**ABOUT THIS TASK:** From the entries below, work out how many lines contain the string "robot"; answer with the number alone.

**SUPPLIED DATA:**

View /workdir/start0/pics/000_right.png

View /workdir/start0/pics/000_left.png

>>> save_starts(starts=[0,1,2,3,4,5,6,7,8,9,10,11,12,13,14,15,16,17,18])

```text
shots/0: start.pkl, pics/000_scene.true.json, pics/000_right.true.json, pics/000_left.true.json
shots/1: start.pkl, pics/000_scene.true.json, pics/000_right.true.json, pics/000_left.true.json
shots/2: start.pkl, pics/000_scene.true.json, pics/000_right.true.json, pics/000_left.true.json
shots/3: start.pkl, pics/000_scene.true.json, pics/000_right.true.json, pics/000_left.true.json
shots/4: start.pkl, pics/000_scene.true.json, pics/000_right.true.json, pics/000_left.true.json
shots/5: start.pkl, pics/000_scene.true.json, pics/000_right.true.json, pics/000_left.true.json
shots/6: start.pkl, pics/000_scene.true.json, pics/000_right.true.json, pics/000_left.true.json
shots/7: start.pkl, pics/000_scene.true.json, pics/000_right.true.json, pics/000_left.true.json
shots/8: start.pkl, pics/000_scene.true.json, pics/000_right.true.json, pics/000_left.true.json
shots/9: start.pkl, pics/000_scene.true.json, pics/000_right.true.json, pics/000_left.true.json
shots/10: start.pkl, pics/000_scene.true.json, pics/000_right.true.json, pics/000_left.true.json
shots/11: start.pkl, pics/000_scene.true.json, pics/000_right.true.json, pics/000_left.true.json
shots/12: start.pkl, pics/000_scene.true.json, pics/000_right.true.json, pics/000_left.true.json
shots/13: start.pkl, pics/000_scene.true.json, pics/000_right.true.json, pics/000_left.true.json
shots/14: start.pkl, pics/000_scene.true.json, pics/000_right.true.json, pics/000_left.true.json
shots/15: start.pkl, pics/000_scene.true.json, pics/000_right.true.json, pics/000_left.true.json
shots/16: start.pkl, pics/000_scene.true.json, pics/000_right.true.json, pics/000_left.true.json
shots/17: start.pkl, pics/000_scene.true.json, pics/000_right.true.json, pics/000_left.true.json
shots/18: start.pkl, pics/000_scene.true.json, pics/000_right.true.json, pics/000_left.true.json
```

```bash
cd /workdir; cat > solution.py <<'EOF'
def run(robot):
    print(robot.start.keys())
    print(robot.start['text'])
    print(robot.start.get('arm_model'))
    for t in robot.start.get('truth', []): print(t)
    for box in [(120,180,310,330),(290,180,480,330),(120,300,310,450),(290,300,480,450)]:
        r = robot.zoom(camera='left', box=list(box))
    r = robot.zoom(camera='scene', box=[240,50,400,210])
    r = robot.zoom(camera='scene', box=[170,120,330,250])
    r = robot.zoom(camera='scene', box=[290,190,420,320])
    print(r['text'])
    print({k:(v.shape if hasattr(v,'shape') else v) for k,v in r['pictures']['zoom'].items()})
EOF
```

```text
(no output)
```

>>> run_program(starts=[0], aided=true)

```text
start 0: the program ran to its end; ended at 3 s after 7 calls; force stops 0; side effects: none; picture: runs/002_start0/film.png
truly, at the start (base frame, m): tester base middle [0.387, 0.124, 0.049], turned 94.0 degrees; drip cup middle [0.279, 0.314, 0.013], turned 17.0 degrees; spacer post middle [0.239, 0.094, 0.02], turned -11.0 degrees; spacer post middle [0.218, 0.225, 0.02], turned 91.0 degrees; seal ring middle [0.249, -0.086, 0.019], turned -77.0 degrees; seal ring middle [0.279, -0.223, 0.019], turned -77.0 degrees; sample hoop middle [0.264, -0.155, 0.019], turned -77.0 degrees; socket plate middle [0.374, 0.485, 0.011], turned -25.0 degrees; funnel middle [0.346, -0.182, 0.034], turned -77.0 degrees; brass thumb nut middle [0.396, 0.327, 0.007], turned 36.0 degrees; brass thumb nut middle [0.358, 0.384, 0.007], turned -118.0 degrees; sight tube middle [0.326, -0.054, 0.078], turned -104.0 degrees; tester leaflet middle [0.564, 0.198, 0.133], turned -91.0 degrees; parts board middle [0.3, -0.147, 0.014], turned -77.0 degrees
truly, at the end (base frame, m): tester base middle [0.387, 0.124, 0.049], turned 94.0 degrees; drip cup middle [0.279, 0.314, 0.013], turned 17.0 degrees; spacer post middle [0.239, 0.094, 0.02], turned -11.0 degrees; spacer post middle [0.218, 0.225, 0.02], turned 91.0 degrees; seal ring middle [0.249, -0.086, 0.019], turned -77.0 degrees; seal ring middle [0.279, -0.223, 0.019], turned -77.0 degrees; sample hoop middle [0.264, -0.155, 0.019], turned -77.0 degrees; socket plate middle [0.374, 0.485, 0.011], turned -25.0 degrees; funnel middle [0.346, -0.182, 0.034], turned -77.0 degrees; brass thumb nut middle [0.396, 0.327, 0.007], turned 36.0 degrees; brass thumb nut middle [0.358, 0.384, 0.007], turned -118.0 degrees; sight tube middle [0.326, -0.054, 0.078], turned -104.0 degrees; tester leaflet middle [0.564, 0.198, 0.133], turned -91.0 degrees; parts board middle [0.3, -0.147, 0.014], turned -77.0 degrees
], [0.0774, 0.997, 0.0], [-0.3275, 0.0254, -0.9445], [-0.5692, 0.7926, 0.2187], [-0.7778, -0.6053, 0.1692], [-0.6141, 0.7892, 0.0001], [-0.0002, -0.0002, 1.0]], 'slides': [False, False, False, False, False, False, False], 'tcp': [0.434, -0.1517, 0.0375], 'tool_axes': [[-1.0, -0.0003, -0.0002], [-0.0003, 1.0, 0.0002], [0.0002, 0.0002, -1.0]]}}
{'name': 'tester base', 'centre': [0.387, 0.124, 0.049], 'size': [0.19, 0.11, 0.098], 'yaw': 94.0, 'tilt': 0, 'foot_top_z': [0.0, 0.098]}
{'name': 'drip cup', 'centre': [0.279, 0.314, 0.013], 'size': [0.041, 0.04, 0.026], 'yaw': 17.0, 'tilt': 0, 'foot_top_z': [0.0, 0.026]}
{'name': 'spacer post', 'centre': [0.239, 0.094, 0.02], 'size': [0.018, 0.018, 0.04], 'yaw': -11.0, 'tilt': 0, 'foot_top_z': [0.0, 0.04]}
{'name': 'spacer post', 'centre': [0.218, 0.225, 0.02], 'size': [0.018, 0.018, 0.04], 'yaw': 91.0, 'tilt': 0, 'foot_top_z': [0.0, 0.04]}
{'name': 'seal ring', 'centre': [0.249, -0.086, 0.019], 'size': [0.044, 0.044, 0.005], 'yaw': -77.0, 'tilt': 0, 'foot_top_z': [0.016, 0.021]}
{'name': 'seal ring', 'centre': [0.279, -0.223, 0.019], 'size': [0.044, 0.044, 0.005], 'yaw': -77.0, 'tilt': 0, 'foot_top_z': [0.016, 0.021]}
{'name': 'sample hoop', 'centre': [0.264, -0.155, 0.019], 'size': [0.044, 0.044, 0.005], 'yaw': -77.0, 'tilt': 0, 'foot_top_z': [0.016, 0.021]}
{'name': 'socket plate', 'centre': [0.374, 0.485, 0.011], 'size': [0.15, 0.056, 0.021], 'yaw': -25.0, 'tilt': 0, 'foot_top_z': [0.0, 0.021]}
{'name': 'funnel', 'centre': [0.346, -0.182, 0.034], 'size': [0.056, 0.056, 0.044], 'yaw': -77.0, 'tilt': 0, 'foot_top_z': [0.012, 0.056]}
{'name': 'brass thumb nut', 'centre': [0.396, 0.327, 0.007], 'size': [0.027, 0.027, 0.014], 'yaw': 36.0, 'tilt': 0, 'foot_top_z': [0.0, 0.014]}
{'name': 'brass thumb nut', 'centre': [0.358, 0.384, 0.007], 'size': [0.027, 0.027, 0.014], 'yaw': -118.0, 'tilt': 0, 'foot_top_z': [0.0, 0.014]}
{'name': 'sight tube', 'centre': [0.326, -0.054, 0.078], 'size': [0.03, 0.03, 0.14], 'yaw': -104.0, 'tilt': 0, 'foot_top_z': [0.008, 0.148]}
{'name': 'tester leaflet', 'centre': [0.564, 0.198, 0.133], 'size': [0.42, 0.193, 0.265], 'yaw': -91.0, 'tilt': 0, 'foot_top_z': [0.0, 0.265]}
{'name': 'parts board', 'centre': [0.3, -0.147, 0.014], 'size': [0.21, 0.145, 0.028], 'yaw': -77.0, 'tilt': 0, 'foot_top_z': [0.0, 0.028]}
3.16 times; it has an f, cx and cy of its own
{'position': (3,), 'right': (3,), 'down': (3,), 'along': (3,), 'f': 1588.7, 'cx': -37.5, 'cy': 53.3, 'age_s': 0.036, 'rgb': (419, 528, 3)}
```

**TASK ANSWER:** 9